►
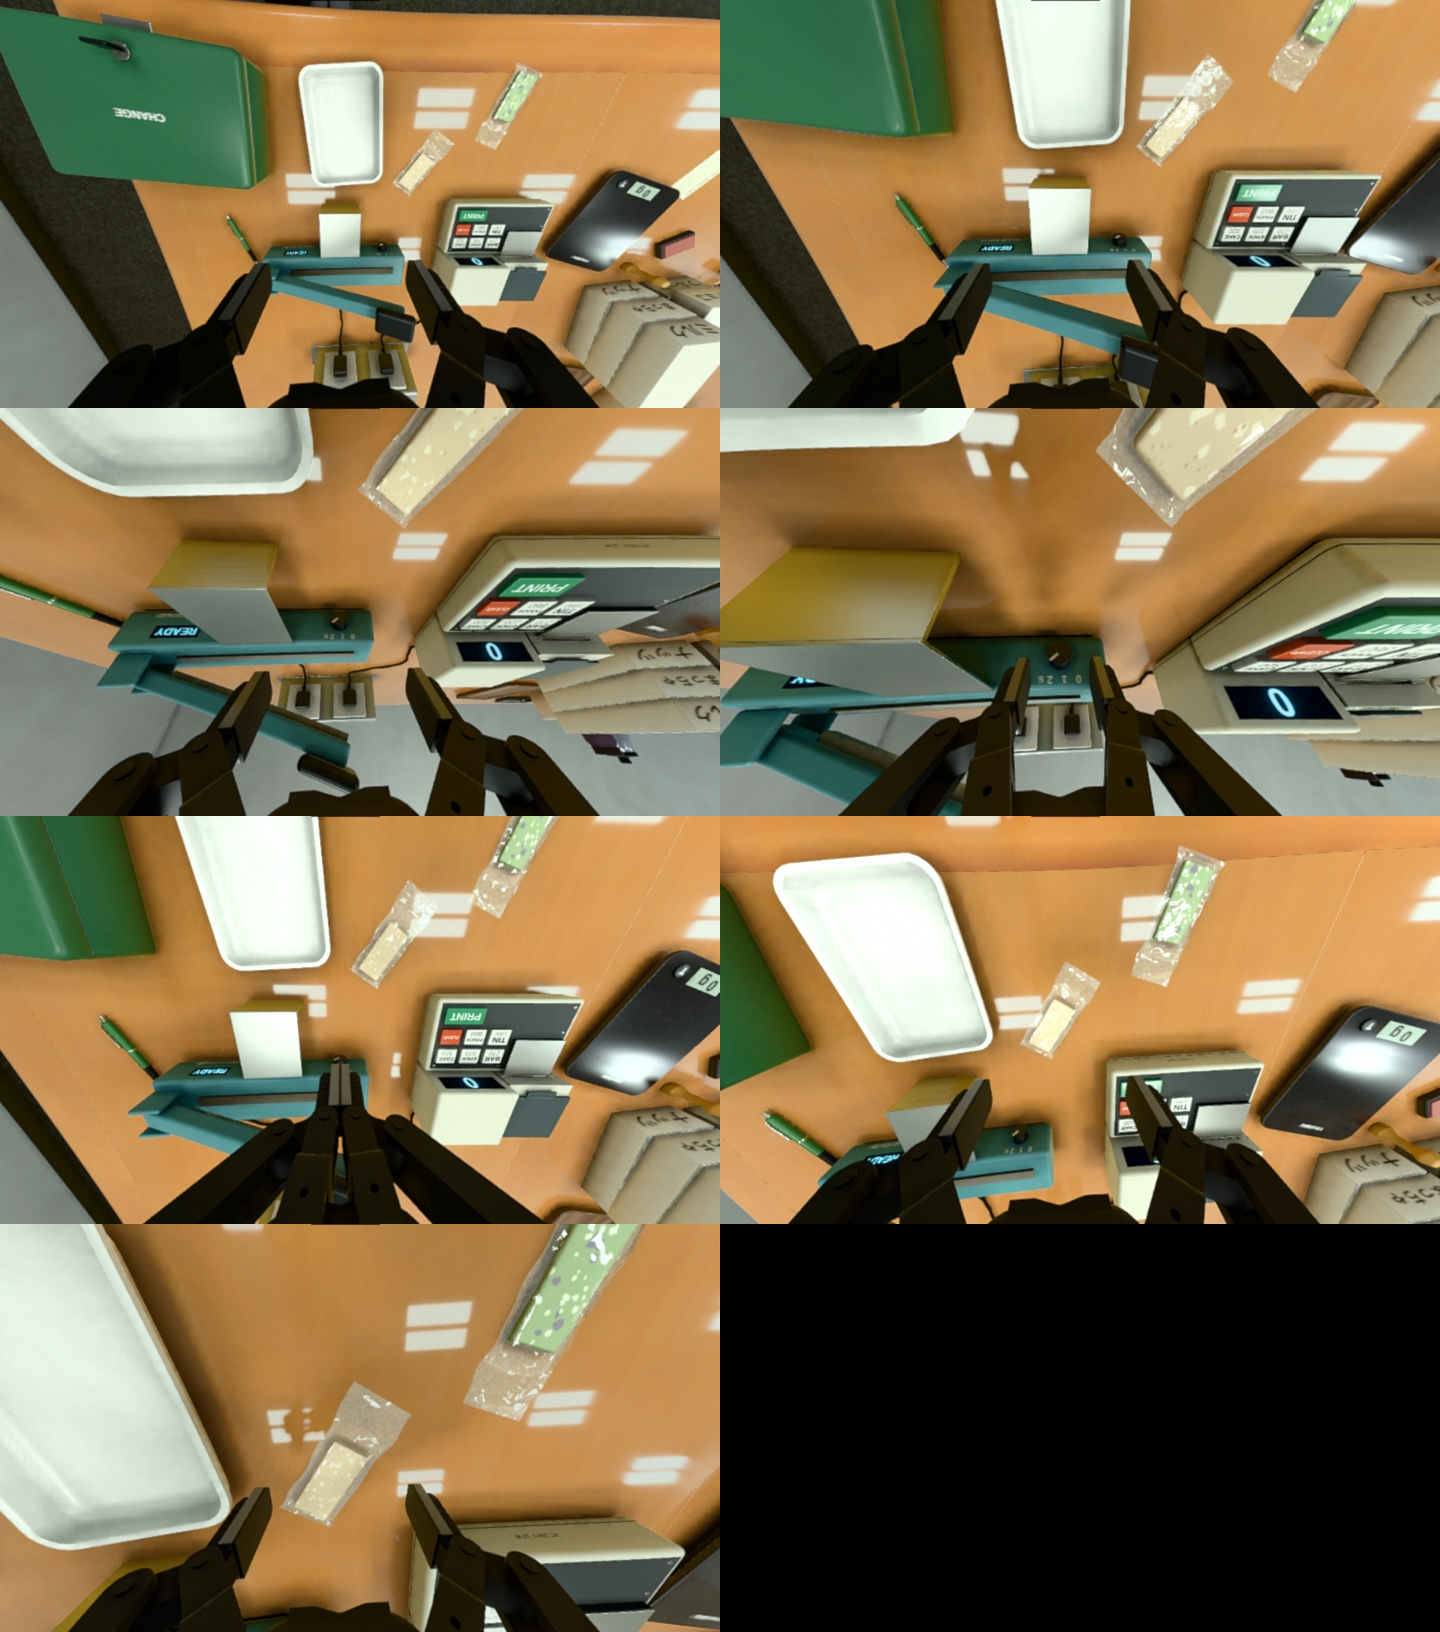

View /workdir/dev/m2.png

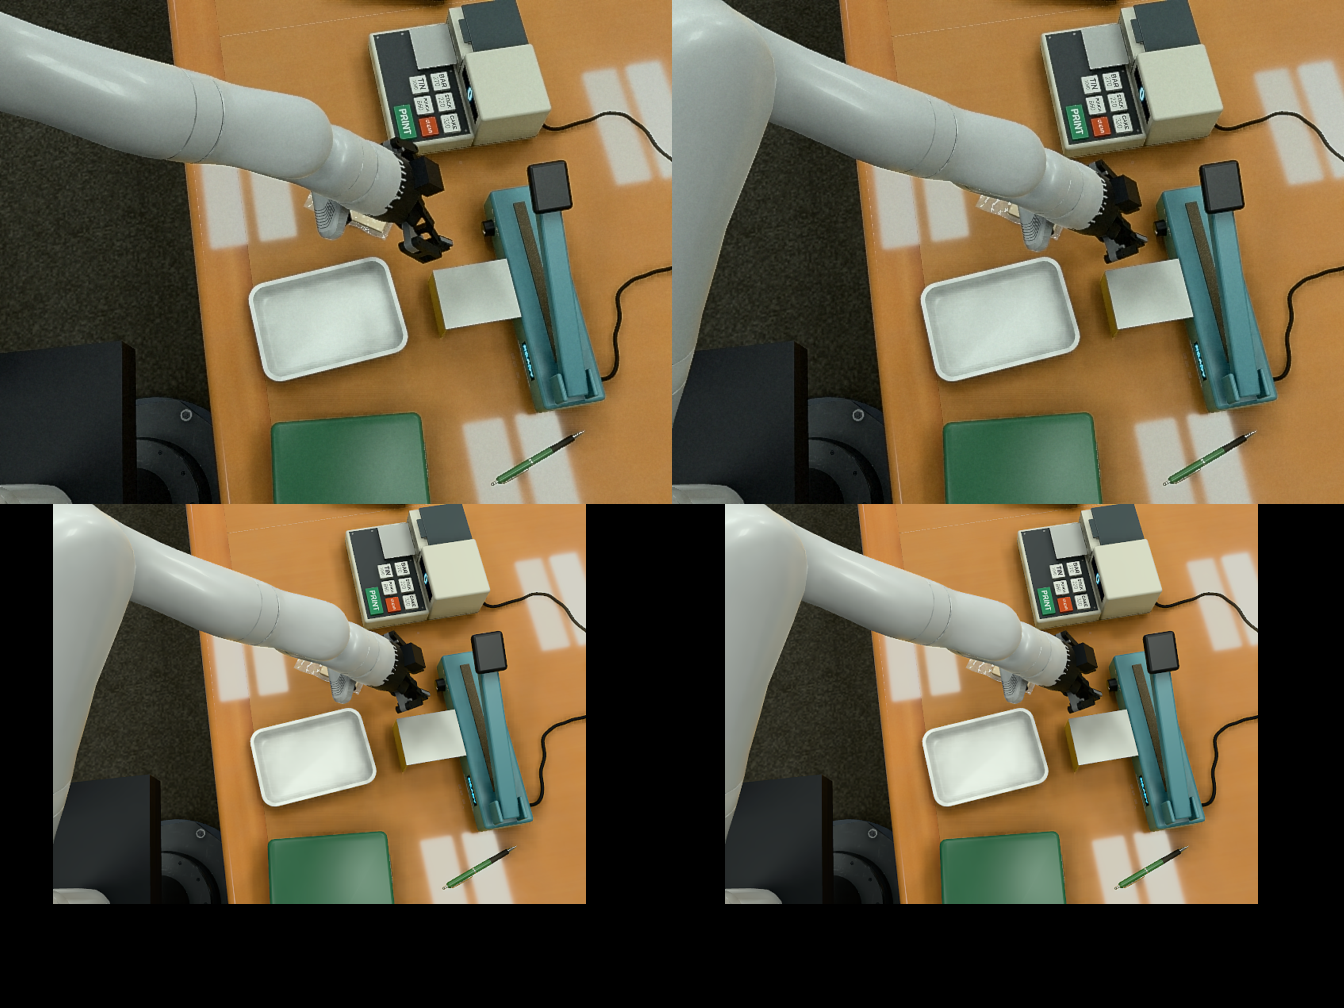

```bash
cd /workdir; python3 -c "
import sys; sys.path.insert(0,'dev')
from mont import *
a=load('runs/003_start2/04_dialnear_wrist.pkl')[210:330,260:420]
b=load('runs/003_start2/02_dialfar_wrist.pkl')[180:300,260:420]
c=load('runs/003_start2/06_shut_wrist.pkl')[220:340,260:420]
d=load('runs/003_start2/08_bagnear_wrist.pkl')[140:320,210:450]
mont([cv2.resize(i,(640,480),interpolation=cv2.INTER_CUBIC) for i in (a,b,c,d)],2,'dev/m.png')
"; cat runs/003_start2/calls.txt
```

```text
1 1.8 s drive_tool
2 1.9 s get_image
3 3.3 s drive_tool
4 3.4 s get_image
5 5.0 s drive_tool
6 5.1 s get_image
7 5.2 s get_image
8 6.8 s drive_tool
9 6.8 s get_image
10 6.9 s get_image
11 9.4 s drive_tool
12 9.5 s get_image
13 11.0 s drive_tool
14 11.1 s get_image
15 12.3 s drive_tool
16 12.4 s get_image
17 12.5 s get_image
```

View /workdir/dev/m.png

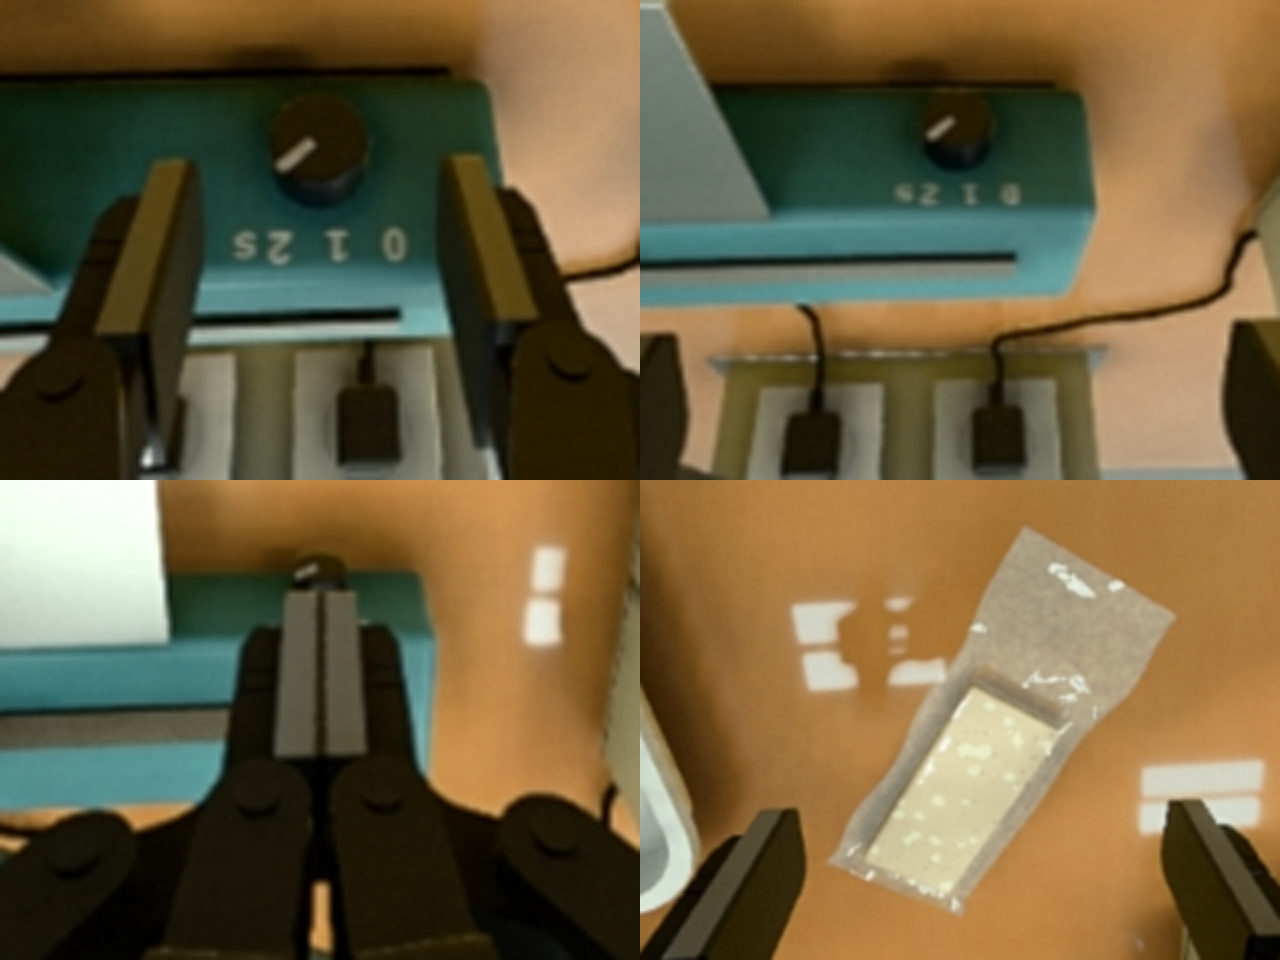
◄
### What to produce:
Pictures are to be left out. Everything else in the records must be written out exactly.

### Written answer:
View /workdir/dev/m2.png


```bash
cd /workdir; python3 -c "
import sys; sys.path.insert(0,'dev')
from mont import *
a=load('runs/003_start2/04_dialnear_wrist.pkl')[210:330,260:420]
b=load('runs/003_start2/02_dialfar_wrist.pkl')[180:300,260:420]
c=load('runs/003_start2/06_shut_wrist.pkl')[220:340,260:420]
d=load('runs/003_start2/08_bagnear_wrist.pkl')[140:320,210:450]
mont([cv2.resize(i,(640,480),interpolation=cv2.INTER_CUBIC) for i in (a,b,c,d)],2,'dev/m.png')
"; cat runs/003_start2/calls.txt
```

```text
1 1.8 s drive_tool
2 1.9 s get_image
3 3.3 s drive_tool
4 3.4 s get_image
5 5.0 s drive_tool
6 5.1 s get_image
7 5.2 s get_image
8 6.8 s drive_tool
9 6.8 s get_image
10 6.9 s get_image
11 9.4 s drive_tool
12 9.5 s get_image
13 11.0 s drive_tool
14 11.1 s get_image
15 12.3 s drive_tool
16 12.4 s get_image
17 12.5 s get_image
```

View /workdir/dev/m.png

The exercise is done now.